Anzi, con le Rsa per il sindacato ci troviamo difronte a una grande sconfitta, sintomo che qualcosa non ha funzionato: “La situazione è fuori controllo – racconta allarmato Roberto Moser – chiediamo un intervento in tempi rapidi perché ci sono tantissimi operatori che sono costretti a casa ammalati, la maggior parte con sintomi riconducili al covid-19”.

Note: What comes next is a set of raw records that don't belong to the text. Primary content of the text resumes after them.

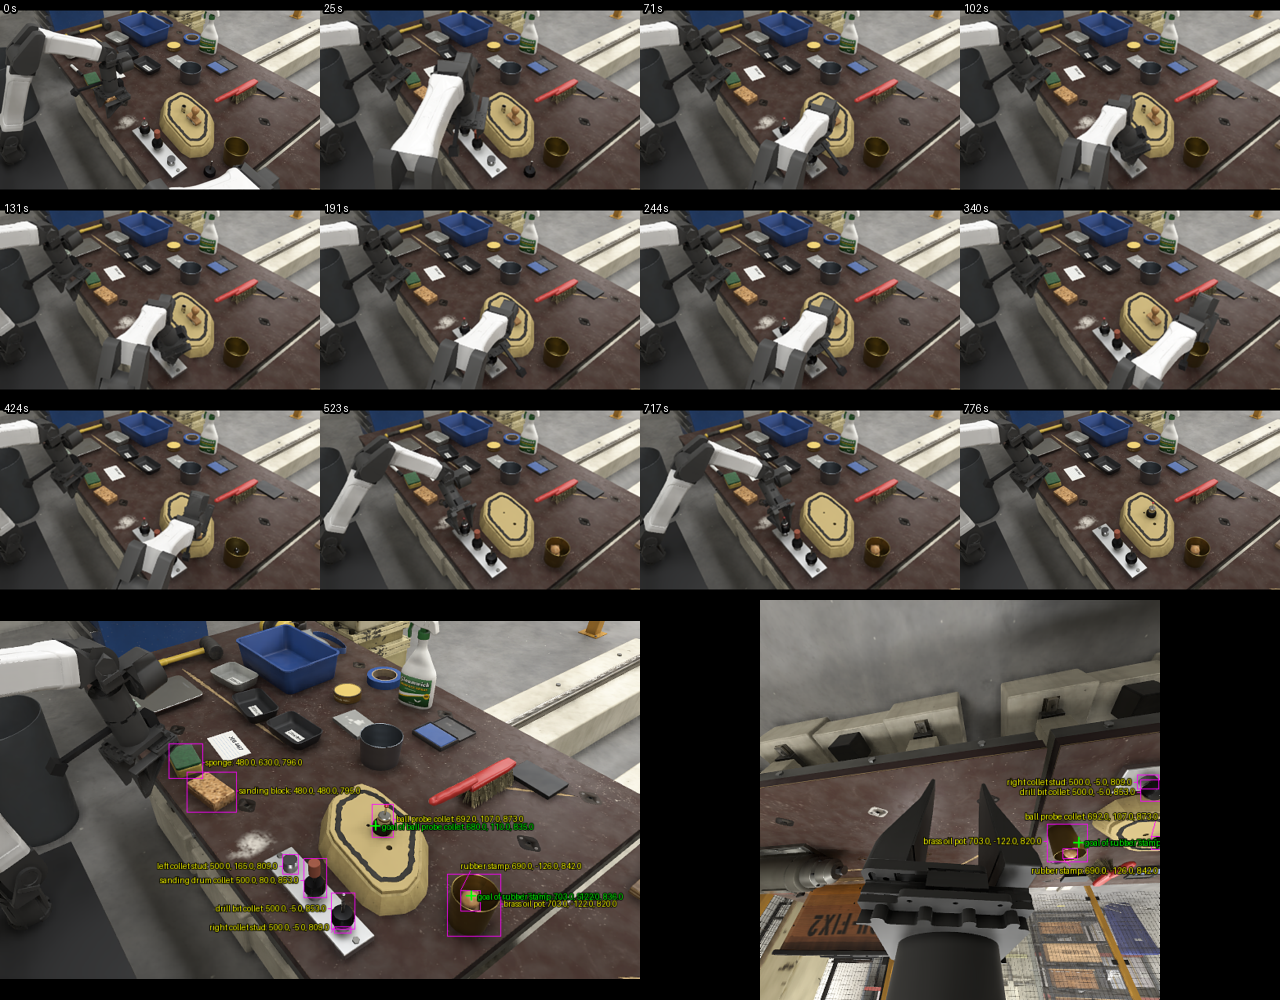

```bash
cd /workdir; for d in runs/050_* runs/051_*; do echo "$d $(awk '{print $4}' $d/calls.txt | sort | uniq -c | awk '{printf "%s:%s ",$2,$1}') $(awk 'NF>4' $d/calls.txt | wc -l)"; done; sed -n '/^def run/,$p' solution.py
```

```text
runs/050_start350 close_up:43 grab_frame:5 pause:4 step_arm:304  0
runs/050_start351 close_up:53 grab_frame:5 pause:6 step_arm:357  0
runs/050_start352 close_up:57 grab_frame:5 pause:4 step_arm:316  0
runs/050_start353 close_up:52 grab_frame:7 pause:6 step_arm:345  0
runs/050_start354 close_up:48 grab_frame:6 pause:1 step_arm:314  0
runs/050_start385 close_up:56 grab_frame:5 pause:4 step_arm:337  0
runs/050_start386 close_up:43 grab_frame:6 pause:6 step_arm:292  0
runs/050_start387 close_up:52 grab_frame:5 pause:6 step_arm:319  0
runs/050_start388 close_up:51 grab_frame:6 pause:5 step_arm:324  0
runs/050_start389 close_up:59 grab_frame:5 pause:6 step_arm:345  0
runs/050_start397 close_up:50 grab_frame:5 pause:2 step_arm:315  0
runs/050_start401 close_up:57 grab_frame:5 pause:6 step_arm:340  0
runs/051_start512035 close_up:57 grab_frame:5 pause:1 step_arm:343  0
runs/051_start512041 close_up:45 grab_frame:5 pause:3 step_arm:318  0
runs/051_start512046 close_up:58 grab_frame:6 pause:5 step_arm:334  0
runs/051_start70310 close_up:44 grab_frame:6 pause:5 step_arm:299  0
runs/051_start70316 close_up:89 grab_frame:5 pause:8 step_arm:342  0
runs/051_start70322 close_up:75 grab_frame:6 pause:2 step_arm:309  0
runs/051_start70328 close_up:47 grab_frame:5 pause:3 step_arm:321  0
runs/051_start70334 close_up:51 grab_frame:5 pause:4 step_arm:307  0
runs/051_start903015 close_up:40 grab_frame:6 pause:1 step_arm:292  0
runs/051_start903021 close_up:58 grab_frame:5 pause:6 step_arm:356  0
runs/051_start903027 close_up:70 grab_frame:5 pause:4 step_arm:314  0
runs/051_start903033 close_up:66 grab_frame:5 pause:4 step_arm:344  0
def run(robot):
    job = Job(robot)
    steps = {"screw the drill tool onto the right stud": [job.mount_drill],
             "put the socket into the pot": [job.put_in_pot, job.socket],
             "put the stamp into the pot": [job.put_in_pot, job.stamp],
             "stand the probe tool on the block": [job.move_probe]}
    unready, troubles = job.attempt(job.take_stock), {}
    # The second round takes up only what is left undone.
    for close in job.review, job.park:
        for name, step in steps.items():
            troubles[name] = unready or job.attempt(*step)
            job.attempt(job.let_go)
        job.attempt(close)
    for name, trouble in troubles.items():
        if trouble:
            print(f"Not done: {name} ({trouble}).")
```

È la stessa Azienda sanitaria a certificare il momento di grande difficoltà con assenze fra il personale che possono arrivare anche al 50%. “Gli operatori delle Apsp, dagli Oss a chi lavora in lavanderia o nelle cucine – afferma Moser – sono esposti al rischio del contagio o hanno già contratto il virus, in certe realtà facciamo prima a contare i presenti rispetto agli assenti. Il personale si sente in balia di sé stesso – prosegue – costretto a mettere tutte le sue energie nel far fronte all’emergenza in un vortice di attività che lascia poco spazio alla cura dell’organizzazione, che invece è di fondamentale importanza per la prevenzione”.
Nelle strutture mancano sia i dispositivi di protezione individuale che i tamponi e “nonostante le rassicurazioni fornite da Pat e Apss il personale è allo sbaraglio – l’affondo del sindacato – i lavoratori si sentono come su un autobus senza conducente”. Secondo Moser per uscire dall’impasse servirebbero linee guida più chiare: “Bisogna dare risposta alle tante domande che arrivano dai lavoratori – conclude il sindacalista – ad esempio è inutile dire che le mascherine non servono, meglio dire con più franchezza che non ci sono, a questi ritmi – avverte – non si potrà andare avanti per molto, non stiamo parlando di settimane o mesi ma di giorni, ormai siamo alla frutta”.